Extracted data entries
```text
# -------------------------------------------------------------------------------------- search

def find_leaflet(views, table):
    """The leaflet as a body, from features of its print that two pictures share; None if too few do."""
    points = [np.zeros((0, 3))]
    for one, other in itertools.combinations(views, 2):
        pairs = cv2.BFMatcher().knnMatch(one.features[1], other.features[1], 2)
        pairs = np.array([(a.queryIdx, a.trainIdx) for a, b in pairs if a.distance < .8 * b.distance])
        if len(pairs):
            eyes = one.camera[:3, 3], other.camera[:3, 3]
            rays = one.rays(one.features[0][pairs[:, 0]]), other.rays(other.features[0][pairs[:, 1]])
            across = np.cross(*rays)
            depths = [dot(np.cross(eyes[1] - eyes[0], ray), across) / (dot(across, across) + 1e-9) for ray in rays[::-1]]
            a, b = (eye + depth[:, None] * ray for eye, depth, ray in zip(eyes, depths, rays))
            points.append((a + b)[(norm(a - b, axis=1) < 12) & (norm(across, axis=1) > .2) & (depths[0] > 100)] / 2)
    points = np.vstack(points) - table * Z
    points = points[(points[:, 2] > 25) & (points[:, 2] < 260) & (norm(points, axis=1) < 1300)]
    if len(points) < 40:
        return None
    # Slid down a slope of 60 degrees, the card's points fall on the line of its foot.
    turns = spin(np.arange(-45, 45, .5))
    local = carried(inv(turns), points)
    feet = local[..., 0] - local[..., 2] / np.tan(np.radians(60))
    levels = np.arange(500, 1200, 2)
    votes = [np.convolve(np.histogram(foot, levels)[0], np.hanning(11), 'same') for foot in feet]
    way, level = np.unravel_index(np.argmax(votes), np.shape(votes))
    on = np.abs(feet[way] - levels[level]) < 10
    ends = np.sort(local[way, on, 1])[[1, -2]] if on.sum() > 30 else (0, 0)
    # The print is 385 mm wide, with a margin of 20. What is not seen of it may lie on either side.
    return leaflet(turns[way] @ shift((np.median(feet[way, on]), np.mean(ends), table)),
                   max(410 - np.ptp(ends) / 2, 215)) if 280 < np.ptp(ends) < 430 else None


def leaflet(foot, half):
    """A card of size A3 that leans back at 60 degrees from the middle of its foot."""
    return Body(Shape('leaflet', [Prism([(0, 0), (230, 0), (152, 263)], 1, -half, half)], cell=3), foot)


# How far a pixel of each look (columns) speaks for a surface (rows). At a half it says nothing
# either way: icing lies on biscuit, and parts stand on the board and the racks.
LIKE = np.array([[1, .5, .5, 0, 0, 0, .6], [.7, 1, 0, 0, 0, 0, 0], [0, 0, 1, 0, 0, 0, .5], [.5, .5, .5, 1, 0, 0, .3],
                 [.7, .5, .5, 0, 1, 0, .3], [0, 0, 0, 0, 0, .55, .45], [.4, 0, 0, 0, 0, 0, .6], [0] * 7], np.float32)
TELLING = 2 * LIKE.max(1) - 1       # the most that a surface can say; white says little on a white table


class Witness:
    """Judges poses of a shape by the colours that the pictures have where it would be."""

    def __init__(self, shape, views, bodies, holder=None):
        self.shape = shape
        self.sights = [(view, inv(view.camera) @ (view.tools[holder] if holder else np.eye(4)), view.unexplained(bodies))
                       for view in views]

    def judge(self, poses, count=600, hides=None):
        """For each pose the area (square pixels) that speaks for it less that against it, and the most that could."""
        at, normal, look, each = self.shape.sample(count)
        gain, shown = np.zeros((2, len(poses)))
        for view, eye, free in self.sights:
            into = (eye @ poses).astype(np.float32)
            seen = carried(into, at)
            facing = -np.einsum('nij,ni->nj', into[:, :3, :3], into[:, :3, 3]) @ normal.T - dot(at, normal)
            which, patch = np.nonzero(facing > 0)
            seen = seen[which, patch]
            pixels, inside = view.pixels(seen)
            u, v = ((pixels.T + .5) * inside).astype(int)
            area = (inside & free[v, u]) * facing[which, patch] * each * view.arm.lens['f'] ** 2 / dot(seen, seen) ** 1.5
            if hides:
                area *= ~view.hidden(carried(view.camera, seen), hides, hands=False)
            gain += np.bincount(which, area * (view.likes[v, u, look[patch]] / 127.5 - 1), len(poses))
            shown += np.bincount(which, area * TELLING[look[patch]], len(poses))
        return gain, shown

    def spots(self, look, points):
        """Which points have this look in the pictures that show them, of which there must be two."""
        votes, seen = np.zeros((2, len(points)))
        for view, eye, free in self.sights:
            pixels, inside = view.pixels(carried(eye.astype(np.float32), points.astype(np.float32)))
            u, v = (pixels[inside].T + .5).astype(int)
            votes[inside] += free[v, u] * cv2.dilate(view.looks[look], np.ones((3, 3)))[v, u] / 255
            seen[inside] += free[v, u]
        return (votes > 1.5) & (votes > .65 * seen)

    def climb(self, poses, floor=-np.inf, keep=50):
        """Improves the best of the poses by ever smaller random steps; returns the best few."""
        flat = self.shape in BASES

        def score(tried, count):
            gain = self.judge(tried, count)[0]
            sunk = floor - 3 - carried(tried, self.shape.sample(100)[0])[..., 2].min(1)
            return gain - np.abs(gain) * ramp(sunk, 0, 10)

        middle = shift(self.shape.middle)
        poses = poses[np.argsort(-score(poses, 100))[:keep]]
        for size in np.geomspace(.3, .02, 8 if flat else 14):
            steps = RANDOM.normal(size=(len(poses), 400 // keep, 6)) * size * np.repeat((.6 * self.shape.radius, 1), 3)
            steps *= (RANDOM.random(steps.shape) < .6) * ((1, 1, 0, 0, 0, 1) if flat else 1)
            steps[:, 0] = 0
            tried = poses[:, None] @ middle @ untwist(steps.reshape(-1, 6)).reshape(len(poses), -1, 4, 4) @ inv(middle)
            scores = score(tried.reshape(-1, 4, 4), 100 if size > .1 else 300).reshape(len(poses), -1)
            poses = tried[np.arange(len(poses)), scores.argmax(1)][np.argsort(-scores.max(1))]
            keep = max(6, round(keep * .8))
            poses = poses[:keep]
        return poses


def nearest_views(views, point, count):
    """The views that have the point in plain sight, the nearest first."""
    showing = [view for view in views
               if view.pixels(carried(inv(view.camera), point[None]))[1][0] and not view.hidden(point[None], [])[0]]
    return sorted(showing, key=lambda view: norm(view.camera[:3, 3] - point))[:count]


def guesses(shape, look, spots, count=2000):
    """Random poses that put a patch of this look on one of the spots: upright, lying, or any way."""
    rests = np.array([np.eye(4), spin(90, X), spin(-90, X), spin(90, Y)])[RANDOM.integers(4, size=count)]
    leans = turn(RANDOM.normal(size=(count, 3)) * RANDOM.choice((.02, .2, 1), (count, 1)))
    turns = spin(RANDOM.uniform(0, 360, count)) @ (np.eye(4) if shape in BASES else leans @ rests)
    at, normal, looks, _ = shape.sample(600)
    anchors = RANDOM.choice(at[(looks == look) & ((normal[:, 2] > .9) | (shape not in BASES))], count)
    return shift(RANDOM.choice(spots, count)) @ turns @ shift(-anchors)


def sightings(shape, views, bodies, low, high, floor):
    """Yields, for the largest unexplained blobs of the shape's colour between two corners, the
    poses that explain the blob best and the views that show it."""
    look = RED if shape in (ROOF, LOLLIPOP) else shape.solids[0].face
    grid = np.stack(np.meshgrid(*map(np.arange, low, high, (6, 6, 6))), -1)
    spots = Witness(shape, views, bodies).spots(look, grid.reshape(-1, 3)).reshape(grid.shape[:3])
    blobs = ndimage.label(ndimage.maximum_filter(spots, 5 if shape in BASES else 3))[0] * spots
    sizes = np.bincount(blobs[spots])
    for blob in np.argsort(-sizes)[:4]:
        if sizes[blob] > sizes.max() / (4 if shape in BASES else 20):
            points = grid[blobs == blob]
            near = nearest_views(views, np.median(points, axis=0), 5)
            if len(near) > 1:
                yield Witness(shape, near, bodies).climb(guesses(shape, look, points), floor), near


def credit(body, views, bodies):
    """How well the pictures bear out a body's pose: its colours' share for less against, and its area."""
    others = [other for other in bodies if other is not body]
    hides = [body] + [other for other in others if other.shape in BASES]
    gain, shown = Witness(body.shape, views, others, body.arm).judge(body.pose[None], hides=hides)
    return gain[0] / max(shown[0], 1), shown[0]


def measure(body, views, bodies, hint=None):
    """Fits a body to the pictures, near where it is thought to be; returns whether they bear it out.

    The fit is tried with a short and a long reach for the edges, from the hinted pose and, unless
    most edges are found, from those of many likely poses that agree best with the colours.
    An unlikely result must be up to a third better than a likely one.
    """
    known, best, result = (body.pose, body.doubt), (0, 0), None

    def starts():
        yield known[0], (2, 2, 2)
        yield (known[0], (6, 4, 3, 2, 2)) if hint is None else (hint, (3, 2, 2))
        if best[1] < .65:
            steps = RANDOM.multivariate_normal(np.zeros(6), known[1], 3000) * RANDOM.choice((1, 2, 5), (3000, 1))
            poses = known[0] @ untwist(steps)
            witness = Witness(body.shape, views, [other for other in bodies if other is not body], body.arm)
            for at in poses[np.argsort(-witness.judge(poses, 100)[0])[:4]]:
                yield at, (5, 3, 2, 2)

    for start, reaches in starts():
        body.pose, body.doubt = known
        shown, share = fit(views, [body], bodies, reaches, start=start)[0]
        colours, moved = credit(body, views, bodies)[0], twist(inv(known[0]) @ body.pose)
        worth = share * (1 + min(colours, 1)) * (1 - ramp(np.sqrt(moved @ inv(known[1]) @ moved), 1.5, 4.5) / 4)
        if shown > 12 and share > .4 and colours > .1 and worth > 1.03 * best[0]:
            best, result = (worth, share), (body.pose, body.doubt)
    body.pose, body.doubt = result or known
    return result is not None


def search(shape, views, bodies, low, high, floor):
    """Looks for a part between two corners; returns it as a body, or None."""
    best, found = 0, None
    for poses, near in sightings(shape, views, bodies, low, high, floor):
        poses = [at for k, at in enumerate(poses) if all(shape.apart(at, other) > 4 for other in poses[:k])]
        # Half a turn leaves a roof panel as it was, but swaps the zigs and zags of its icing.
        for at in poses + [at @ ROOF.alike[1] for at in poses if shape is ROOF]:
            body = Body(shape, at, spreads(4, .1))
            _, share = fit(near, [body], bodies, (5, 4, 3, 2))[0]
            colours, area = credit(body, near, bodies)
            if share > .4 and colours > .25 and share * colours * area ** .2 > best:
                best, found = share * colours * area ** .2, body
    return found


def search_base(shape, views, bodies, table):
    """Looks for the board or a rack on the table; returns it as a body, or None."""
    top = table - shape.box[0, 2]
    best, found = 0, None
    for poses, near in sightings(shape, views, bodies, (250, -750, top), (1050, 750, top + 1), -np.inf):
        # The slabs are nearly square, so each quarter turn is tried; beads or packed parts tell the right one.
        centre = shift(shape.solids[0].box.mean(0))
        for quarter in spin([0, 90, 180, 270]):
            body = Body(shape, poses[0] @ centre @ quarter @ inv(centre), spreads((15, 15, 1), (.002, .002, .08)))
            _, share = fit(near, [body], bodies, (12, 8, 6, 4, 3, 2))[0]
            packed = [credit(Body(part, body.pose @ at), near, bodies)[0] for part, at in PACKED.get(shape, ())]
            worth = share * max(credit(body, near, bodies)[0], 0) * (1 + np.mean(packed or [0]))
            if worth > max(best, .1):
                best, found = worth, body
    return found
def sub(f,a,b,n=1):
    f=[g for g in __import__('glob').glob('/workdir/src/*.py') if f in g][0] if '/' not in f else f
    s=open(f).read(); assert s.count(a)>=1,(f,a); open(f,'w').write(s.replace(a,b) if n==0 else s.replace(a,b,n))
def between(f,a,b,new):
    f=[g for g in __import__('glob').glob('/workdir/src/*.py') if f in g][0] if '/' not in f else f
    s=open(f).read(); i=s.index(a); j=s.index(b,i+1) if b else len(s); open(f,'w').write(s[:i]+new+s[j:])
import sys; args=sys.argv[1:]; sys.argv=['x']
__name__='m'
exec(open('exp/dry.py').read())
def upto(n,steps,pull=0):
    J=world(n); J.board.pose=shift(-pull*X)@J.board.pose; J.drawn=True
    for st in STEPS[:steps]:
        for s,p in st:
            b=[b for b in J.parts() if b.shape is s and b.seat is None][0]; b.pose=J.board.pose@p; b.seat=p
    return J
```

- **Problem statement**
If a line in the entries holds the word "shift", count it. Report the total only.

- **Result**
5